PAI usually shoot at dusk on Sunday night so there is not that much traffic about nor industrial machinery working in the locale. It is really dirty with dust from the road and surrounding waste disposal outlets but it is actually quite tranquil at times. There is the repeated de dun de dun of the cars passing. People may not want to have a picnic there but there is an element of escapism. However I don’t consider my work to be a quest for an Edenic or utopian ideal within urban edge space, though perhaps they can be read as such.

EGYou reference JG Ballard in your recent work; do you feel this connection to text plays an important role in your work?

PAIt does for Concrete Island. The project’s title refers to a JG Ballard’s novel of the same name in which an architect becomes stranded between intersecting motorways after a car crash: a modern interpretation of Daniel Defoe’s Robinson Crusoe. There is a chapter in the novel called ‘Naming the Island’ which was particularly influential.

Carried away by his own enthusiasm, Proctor ignored him. He scribbled away at the concrete, mixing up the fragments of Maitland’s name, happily chalking the letters in streamers down to the ground, as if determined to cover every inch of the Island’s surface with what he assumed to be his name.

(JG Ballard Concrete Island, 1973)

I just instantly thought about this when I discovered the graffiti made in chalk on the walls.
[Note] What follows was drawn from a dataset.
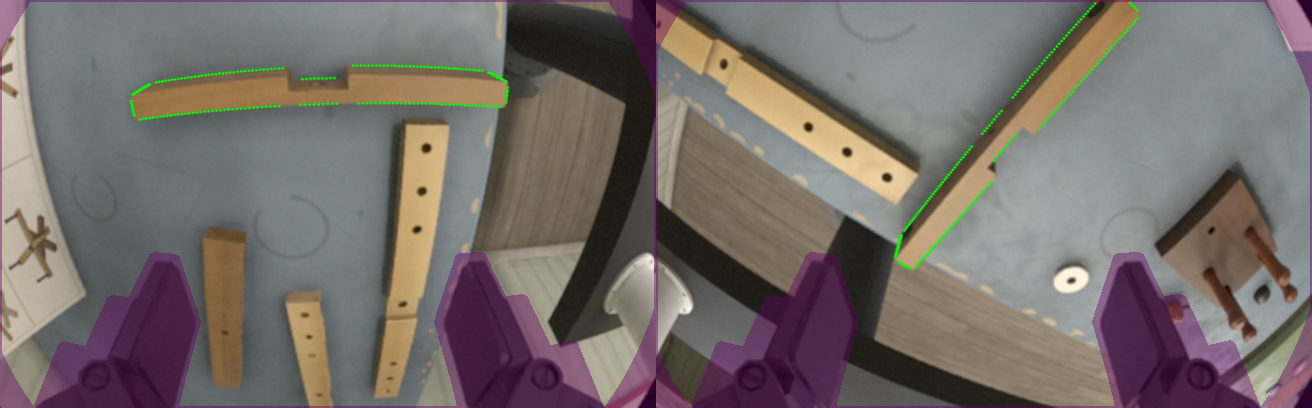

The writing although being overtly political seems to be confused a melange of traced statements copied from pamphlets and slogans picked up from protests. These direct considered forms of communication have an interesting relationship with the other marks made through environmental or incidental traces: the marks of a digger, the drips of tar. These elements together become like an archeologically mind map. There is something of this quality in the work of Ballard.

Sometimes he wonders what zone of transit he himself was entering, sure that his own withdrawal was symptomatic not of a dormant schizophrenia, but of a careful preparation for a radically new environment, with its own internal landscape and logic, where old categories of thought would be merely an encumbrance.

(JG Ballard The Drowned World, 1963)

Peter Ainsworth, from the series Drowned World

EGWhat are you working on at the moment?

PAThe area surrounding the site I have inhabited for Concrete Island is in the process of being cleared. So the space under the flyover is plainly visible from the road. Consequently a whole series of new graffiti has cropped up covering over the marks that I have been photographing for the past eight months. I view this as a positive thing as I am forced to re-engage with the site: to go deeper. I have done this in quite a physical way and I am now working in the canals surrounding the site. There are all these weird scratches on the wall made by the overhanging plants and I have been documenting these. Also elements of sculpture are creeping in and the relationship between the organic forms and the concrete. The working title of this work is the Drowned World another Ballard reference but not as referential to the novel as Concrete Island. I’m not sure where it will lead: getting wet no doubt. In a wider sense it’s quite a transitional period for both my career and working practice so I am not sure quite where it is going. I really want to push the boundaries of my practice.

About Peter Ainsworth

I met Peter Ainsworth at Rhubarb Rhubarb. His work immediately stood out for its quiet beauty (which seems always to be matched with some element of struggle) and the careful balance it strikes between between intervention and documentary. The images from his recent work ‘Concrete Island’ are simple yet complex, the surfaces that he photographs loaded with marks, a clashing of momentary scrawls and gradual environmental scars. I spoke to him about his working methods and the series ‘Concrete Island’.